Our expert says: “The proper way to remove acrylic nails is to soak them in acetone, which requires time and patience. You can do this at home or at a salon. You will want to fill a small glass dish with 100% acetone. The dish should be big enough for your hand. Make sure the dish is glass, because acetone can eat through plastic.”

“You’ll soak your nails for 20-30 minutes, when you remove your nails the acrylic will feel gummy,” she continued. “You can use a high grit nail file to remove remaining acrylic and soak again if necessary.”

Of course at this point I would recommend giving your nails a break, maybe buffing them with some cuticle oil or using some nail strengthener. Basically, let them breathe for a little bit before the next round.

Be on alert for harmful practices at the salon

Everyone wants to know her nail technician’s number

Source: Delmaine Donson / Getty

One really important piece of expert advice from Norman is about removal in a salon. “It is highly recommended not to let a nail technician try to remove your acrylics with another object, such as sliding a nail tip under the nail to lift it or clipping the loose acrylic with cuticle nippers. While this is a quick way to remove acrylics when it is time for a fill, it removes the top layer of your nail and can be very painful. This can leave your nails thin, tender, and weak.”

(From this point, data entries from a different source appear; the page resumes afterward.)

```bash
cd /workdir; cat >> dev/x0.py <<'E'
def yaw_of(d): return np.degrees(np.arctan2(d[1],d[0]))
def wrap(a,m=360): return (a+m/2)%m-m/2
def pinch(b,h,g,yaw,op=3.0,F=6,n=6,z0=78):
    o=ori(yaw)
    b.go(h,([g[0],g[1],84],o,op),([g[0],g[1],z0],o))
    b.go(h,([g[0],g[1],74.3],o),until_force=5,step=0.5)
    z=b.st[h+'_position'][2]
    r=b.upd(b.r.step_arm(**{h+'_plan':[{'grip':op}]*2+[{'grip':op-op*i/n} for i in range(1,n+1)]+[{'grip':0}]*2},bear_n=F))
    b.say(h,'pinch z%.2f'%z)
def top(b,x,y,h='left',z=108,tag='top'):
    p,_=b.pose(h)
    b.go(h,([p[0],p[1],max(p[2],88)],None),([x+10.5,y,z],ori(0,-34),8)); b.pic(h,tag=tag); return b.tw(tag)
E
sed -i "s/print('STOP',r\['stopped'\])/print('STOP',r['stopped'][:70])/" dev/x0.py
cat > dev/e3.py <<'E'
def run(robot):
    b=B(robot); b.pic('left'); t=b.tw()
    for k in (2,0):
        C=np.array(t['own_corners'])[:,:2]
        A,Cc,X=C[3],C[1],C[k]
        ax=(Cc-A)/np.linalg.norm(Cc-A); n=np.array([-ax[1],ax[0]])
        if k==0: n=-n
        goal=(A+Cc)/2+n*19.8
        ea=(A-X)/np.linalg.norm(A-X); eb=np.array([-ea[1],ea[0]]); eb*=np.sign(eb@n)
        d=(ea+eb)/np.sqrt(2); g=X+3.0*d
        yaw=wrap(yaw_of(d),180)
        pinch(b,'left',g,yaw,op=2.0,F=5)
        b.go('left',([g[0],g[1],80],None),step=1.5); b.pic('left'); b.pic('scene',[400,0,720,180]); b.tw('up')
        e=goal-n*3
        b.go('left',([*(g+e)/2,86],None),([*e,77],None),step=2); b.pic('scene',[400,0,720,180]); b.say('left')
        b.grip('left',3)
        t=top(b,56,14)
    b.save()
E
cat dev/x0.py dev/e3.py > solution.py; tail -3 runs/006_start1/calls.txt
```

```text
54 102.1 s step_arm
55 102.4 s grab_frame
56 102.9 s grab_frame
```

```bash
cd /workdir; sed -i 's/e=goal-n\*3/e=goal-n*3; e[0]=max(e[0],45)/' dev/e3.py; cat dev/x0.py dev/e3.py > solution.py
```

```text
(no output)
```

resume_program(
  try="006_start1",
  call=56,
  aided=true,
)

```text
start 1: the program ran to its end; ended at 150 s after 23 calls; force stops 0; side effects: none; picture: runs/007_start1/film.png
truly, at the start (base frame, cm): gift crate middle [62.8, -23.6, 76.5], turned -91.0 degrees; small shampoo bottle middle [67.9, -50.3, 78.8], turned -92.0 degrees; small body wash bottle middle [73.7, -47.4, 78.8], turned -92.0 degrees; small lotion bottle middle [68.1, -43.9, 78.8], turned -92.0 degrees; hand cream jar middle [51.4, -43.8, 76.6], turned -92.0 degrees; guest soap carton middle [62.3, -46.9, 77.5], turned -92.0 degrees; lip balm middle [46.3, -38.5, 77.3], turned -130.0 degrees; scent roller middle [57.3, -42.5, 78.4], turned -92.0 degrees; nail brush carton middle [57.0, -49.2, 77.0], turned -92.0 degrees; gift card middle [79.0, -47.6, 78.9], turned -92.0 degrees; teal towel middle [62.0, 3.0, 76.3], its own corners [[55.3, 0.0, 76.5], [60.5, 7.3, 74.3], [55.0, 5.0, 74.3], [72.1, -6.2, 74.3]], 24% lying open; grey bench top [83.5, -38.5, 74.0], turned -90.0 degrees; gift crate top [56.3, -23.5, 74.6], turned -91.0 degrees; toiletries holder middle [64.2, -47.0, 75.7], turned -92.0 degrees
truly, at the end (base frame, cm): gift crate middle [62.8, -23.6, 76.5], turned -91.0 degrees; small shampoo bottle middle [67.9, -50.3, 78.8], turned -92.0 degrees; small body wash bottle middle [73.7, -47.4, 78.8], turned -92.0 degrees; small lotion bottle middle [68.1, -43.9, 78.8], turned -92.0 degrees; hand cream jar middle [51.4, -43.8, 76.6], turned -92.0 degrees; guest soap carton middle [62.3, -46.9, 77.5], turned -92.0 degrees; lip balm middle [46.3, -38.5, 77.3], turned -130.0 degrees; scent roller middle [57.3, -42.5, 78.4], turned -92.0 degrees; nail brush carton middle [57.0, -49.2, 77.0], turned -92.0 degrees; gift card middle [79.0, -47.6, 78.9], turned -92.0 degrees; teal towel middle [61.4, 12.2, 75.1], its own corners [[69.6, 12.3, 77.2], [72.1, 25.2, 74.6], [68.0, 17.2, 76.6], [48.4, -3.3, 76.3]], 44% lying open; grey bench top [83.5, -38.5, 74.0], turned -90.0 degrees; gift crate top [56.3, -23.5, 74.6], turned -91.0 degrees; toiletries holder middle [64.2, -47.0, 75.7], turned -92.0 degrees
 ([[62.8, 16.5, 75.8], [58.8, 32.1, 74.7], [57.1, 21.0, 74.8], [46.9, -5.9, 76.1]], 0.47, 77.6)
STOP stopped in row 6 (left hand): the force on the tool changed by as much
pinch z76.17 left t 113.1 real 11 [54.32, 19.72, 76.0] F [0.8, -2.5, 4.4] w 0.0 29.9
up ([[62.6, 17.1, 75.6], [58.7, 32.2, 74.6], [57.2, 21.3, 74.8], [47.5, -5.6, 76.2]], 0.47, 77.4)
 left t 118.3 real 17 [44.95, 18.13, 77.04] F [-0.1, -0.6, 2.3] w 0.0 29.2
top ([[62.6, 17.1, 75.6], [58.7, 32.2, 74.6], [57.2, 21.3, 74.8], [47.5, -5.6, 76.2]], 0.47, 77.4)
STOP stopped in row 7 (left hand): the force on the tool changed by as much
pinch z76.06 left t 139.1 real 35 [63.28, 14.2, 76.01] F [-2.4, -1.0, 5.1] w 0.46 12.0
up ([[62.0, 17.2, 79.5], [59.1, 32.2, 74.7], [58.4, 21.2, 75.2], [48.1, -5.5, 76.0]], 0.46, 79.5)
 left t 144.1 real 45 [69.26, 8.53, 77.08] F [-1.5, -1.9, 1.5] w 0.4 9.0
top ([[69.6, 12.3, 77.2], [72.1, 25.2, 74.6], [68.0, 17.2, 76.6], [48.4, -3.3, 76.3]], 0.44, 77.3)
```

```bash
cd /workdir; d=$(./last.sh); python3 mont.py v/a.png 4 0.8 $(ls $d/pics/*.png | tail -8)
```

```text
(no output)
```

When Jada Pinkett Smith needed to remove her acrylics last year and put a call out to Instagram for advice, one user suggested wiggling floss or floss sticks under the nail until it pops off. Our resident expert says that is a big no-no if you want to maintain healthy nails after acrylics. The best thing you can do is have them removed the right way with acetone to not cause further damage, as your nails will already be weak, dry, and brittle after wearing acrylics for long periods of time, so the last thing you want to do is cause more damage.

Wash your hands thoroughly as your nails start to lift

When your nails start to lift, moisture can get in between the acrylic and your natural nail, which becomes a hotbed for bacteria. To spare you any icky details, the moral of the story is to take care good care of your extensions, which includes maintaining the health of your natural nails and taking the proper steps to remove your artificial nails when it is time to do so. And of course, wash your hands!